I completely agree that if you teach these simple tricks to students without teaching them why it works, they will make mistakes when they apply it to scenarios that don’t work. If you teach students a simple trick and then give them pre-selected problems that will allow the trick to work, then students develop a false sense of security that they know how to do something. This allows for short-term gains but also results in long-term misunderstandings.

However, some of the shortcuts are actually quite helpful when students are just learning concepts such as zero as an exponent or functions vs. non-functions. Within the confines of Algebra 1, these “shortcuts” work. While I’m not a proponent of teaching tricks and I am all for teaching mathematics in a meaningful way, I think that if these conclusions are presented in a way such that students discover the pattern that works for say 90% of the cases, an “asterisk” extension presentation of when it doesn’t work can give students a glimpse of why such shortcuts may not always work in higher-level mathematics. Thus students can continue to use the shortcut with the understanding that it may not work all the time, and if they forget the shortcut, there is another way to approach a problem without the shortcut.

Realistically not all my students will enjoy the extra explanation of why such rules may not always work, but I feel it’s my responsibility as a teacher to give all of my students as much information as I think they can handle so that math makes sense.

A common example I see is when students cross-multiply or use the “butterfly method” whenever they see two fractions next to each other. When students do not recognize that cross-multiplication is only appropriate for proportions, they will use it even to add and multiple fractions! If students do not understand that cross-multiplication is simply composed of the multiplicative and division properties of equality–which apply to equations, not simply operations involving fractions–they are more likely to misuse it.

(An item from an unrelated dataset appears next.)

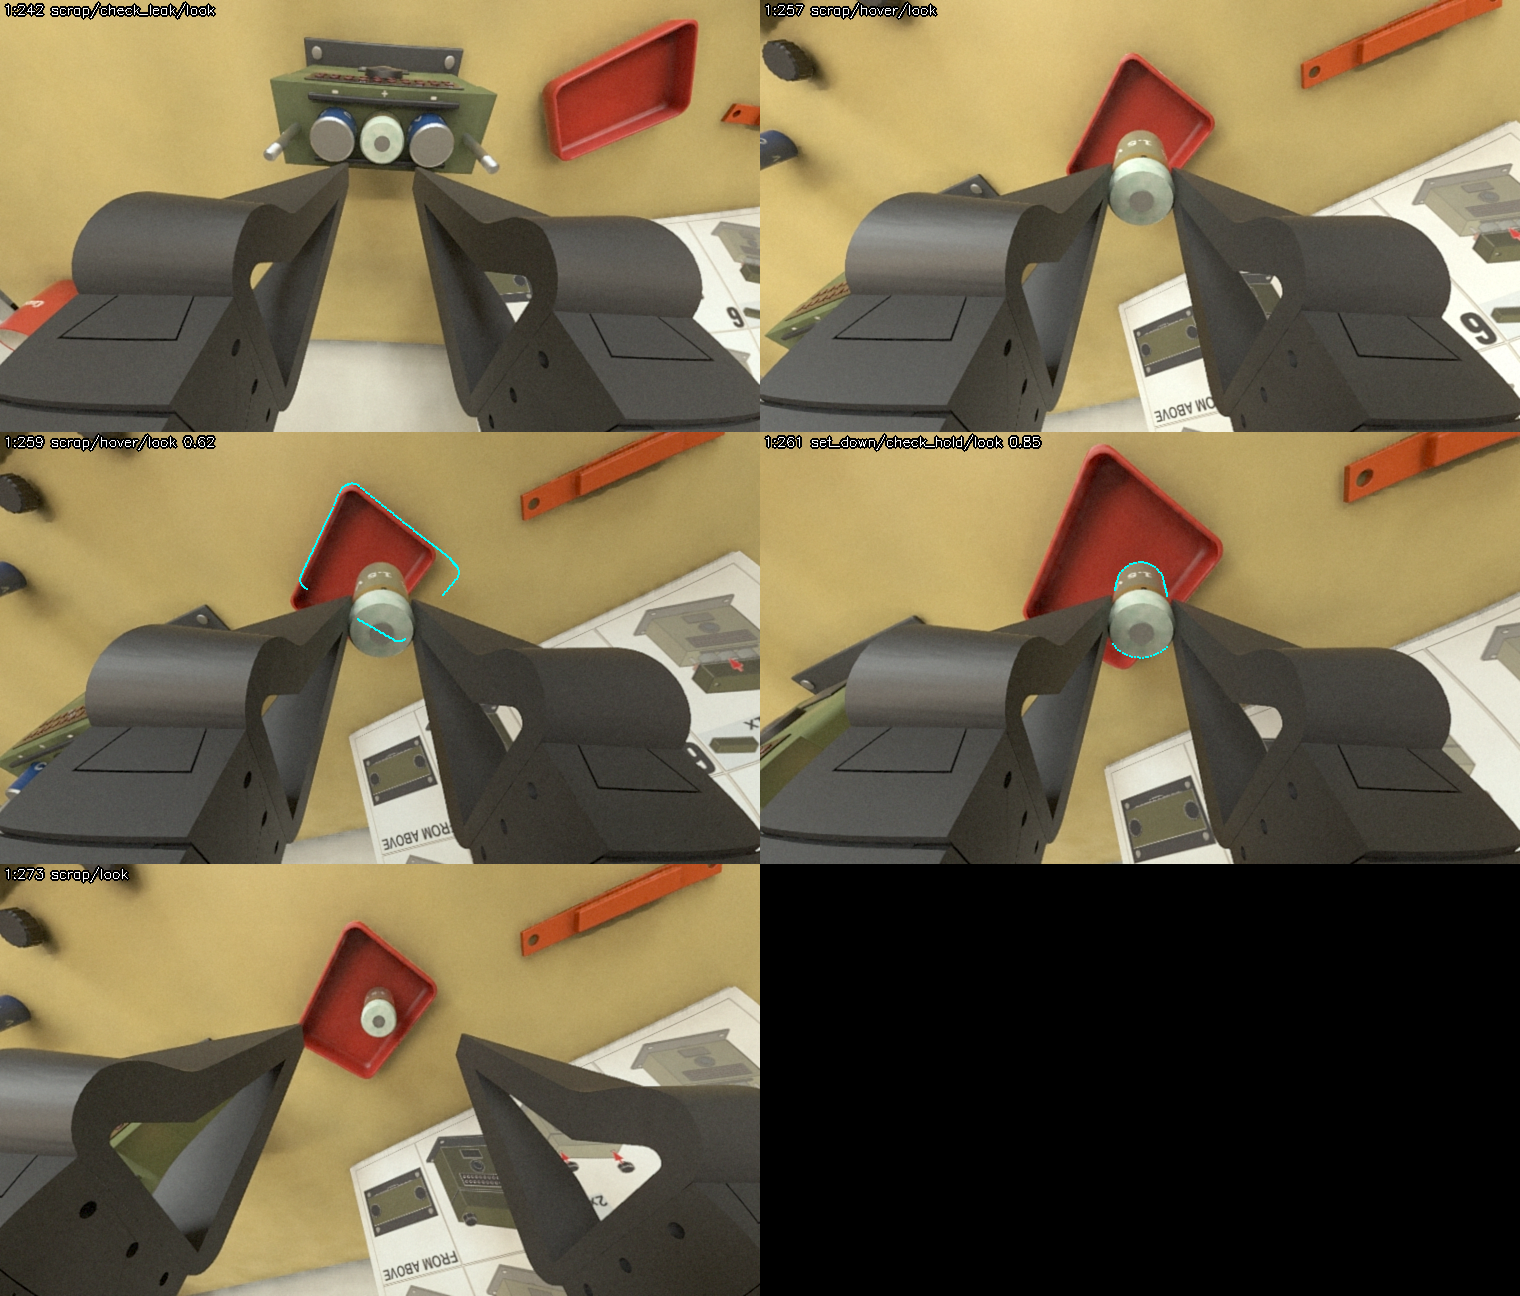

Thanks for your comment, Diane. You’re absolutely correct, in many situations, some of these phrases can be useful for introducing ideas and conveying information to students. Finding ways to explain concepts to students is a crucial part of being a teacher, and in this regard, many of these could be useful in some situations. But the instruction and learning shouldn’t necessarily end there if its not the end of the story – understanding concepts, not tricks (like the butterfly method example you gave), needs to be the emphasis of instruction. And it is important to make sure concepts are introduced in ways that allow them the proper room to grow as students progress in mathematics, without running into contradictions.